50 - The Band of Gideon, by Joseph S. Cotter, Jr., 1895-1919
published in The Book of American Negro Poetry, 1922

The band of Gideon roam the sky,
The howling wind is their war-cry,
The thunder's roll is their trumpet's peal
And the lightning's flash their vengeful steel.
      Each black cloud
      Is a fiery steed.
      And they cry aloud
      With each strong deed,
"The Sword of the Lord and Gideon."

And men below rear temples high
And mock their God with reasons why,
And live in arrogance, sin, and shame,
And rape their souls for the world's good name.
      Each black cloud
      Is a fiery steed.
      And they cry aloud
      With each strong deed,
"The Sword of the Lord and Gideon."

The band of Gideon roam the sky
And view the earth with baleful eye;
In holy wrath they scourge the land
With earthquake, storm, and burning brand.
      Each black cloud
      Is a fiery steed.
      And they cry aloud
      With each strong deed,
"The Sword of the Lord and Gideon."

The lightnings flash and the thunders roll,
And "Lord have mercy on my soul,"
Cry men as they fall on the stricken sod,
In agony searching for their God.
      Each black cloud
      Is a fiery steed.
      And they cry aloud
      With each strong deed,
"The Sword of the Lord and Gideon."

And men repent and then forget
That heavenly wrath they ever met.
The band of Gideon yet will come
And strike their tongues of blasphemy dumb.
      Each black cloud
      Is a fiery steed.
      And they cry aloud
      With each strong deed,
"The Sword of the Lord and Gideon."


51 - Casey at the Bat (1888), by Ernest Lawrence Thayer, 1863-1940

The outlook wasn't brilliant for the Mudville nine that day;
The score stood four to two with but one inning more to play.
And then when Cooney died at first, and Burrows did the same,
A sickly silence fell upon the patrons of the game.

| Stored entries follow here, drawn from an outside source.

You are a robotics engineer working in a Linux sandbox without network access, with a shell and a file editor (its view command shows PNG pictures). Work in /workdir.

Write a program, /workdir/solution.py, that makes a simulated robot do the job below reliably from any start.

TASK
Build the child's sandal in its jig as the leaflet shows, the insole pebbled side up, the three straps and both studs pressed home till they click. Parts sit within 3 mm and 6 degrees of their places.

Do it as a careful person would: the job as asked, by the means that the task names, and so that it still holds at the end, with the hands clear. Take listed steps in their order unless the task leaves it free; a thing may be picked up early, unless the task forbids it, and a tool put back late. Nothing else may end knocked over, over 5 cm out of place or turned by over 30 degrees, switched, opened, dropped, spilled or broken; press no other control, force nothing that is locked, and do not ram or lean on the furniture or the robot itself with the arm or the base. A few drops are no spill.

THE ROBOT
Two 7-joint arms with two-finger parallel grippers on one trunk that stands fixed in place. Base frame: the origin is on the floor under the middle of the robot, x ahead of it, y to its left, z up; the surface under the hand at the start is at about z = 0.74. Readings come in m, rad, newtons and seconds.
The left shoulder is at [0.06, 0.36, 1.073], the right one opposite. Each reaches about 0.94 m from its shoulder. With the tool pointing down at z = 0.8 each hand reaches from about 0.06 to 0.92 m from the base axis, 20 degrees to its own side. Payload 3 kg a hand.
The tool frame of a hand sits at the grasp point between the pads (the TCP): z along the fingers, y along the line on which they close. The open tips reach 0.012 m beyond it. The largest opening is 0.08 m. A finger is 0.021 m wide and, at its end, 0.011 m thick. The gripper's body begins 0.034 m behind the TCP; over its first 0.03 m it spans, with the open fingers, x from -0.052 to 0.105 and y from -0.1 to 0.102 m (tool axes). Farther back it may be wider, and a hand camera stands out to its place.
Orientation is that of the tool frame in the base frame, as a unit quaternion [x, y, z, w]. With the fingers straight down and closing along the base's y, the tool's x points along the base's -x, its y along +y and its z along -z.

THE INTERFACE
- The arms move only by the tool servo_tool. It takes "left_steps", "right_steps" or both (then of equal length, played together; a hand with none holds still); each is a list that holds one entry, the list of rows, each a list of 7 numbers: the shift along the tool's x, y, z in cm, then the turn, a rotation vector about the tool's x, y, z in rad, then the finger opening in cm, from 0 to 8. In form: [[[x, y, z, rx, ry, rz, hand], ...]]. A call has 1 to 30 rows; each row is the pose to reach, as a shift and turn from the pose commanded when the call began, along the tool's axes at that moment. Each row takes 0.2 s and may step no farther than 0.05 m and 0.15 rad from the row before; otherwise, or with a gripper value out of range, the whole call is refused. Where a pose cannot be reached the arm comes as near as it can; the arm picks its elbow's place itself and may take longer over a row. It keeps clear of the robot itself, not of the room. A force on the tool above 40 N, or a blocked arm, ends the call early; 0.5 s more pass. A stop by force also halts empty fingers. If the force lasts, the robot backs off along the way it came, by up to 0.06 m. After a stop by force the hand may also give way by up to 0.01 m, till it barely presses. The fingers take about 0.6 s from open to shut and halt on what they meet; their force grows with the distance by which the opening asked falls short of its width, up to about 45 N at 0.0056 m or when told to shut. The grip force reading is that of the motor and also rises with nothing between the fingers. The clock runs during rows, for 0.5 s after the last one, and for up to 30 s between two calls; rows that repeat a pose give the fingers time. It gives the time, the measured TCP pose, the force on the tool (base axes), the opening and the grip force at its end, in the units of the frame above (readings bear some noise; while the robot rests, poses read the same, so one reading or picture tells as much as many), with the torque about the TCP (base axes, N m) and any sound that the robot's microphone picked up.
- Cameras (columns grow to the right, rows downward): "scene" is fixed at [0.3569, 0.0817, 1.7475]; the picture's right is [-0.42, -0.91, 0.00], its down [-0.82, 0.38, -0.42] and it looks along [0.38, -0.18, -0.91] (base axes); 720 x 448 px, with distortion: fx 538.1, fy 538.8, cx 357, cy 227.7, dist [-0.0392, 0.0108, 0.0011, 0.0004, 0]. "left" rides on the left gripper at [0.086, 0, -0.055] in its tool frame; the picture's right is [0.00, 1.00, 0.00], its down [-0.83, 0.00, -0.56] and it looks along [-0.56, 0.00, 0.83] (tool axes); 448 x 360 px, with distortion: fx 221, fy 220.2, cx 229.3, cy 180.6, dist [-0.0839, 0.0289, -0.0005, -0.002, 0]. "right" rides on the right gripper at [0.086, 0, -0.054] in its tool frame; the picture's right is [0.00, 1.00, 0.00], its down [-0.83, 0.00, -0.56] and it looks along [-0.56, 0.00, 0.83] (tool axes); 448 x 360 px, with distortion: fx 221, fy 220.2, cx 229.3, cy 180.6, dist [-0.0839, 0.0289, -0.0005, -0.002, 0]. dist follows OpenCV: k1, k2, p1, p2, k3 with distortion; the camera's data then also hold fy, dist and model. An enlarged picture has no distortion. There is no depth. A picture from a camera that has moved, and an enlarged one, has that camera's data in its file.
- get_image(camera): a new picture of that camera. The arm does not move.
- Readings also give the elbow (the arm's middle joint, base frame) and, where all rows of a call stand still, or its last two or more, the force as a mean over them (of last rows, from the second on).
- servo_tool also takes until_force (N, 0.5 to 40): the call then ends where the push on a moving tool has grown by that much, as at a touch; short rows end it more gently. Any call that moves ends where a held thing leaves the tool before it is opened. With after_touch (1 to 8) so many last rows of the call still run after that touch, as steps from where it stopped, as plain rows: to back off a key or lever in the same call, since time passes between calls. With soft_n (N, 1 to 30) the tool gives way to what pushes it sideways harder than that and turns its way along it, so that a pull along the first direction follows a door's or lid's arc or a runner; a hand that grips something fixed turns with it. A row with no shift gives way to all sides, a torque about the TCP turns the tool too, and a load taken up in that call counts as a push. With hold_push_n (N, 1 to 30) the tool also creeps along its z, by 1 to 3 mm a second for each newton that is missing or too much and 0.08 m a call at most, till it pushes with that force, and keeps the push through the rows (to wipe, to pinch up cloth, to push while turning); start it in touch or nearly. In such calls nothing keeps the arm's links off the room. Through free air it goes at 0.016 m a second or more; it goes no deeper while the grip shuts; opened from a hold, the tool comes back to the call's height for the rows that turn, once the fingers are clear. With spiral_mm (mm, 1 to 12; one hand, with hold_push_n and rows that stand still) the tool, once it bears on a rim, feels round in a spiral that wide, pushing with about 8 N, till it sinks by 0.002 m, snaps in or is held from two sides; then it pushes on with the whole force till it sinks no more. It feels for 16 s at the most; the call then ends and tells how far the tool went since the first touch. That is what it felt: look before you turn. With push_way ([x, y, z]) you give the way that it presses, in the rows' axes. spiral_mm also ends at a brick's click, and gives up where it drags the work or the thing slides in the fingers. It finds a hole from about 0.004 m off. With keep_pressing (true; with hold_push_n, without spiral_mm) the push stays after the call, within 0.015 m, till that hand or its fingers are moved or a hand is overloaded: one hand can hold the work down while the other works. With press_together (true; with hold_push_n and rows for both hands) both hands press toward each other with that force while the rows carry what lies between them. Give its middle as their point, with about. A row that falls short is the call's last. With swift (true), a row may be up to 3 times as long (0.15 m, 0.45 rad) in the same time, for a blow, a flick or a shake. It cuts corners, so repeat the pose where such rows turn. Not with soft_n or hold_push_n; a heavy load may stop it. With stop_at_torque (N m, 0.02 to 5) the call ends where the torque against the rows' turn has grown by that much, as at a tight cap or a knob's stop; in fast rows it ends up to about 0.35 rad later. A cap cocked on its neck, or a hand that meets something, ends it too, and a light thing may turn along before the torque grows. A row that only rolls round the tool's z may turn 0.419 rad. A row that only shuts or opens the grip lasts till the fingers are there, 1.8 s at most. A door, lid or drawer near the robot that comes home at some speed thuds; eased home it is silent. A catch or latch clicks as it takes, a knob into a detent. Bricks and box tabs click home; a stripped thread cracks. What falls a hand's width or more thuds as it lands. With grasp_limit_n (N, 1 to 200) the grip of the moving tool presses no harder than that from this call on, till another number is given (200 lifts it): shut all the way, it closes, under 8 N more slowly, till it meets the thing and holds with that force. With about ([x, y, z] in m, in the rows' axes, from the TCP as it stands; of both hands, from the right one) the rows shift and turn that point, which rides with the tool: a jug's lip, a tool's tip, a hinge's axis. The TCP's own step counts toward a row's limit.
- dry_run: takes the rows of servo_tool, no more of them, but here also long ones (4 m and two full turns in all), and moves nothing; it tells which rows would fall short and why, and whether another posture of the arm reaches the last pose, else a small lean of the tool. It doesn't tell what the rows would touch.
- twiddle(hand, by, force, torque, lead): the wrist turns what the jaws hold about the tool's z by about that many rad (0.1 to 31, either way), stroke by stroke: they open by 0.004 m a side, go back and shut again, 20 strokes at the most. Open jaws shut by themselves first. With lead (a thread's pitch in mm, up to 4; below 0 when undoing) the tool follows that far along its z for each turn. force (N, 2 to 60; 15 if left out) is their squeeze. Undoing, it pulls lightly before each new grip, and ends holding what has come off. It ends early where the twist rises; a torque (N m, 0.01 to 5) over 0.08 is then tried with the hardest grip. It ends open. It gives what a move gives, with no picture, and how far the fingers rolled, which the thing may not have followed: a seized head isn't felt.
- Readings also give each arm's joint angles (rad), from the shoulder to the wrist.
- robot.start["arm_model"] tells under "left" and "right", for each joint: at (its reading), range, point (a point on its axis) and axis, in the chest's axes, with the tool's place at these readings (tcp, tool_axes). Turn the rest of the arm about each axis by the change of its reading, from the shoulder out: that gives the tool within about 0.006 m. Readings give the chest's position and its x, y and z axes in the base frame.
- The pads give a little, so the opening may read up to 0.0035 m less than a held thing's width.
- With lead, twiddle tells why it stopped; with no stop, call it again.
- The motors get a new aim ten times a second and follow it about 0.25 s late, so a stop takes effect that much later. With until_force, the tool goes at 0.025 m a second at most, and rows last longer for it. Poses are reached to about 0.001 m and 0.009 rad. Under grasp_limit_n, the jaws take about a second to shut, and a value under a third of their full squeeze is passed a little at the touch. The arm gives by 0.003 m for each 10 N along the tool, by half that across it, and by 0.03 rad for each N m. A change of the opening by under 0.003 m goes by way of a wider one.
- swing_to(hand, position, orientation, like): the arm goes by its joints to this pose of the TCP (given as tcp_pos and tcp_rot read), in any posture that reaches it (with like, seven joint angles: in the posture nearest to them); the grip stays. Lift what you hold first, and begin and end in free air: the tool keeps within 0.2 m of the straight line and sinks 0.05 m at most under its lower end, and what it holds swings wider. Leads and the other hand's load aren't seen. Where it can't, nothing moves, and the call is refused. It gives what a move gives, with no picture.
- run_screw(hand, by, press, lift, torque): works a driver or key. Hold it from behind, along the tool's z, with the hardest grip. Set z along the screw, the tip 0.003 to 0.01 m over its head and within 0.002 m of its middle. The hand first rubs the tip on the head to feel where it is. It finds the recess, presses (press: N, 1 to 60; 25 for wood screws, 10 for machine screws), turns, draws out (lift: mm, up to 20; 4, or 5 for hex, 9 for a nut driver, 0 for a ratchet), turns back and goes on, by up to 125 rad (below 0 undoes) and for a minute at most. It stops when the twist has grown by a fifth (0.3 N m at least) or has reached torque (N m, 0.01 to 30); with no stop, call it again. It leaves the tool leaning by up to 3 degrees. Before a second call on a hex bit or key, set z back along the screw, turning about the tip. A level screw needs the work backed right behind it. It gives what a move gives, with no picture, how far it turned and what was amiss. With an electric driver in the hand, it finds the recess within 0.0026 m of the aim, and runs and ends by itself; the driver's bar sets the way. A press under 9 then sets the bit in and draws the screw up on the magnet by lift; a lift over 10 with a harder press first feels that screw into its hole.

A straggling few got up to go in deep despair. The rest
Clung to that hope which springs eternal in the human breast:
They thought if only Casey could but get a whack at that,
They'd put up even money now, with Casey at the bat.

But Flynn preceded Casey, as did also Jimmy Blake,
And the former was a pudd'n, and the latter was a fake,
So upon the stricken multitude grim melancholy sat,
For there seemed but little hope of Casey's getting to the bat.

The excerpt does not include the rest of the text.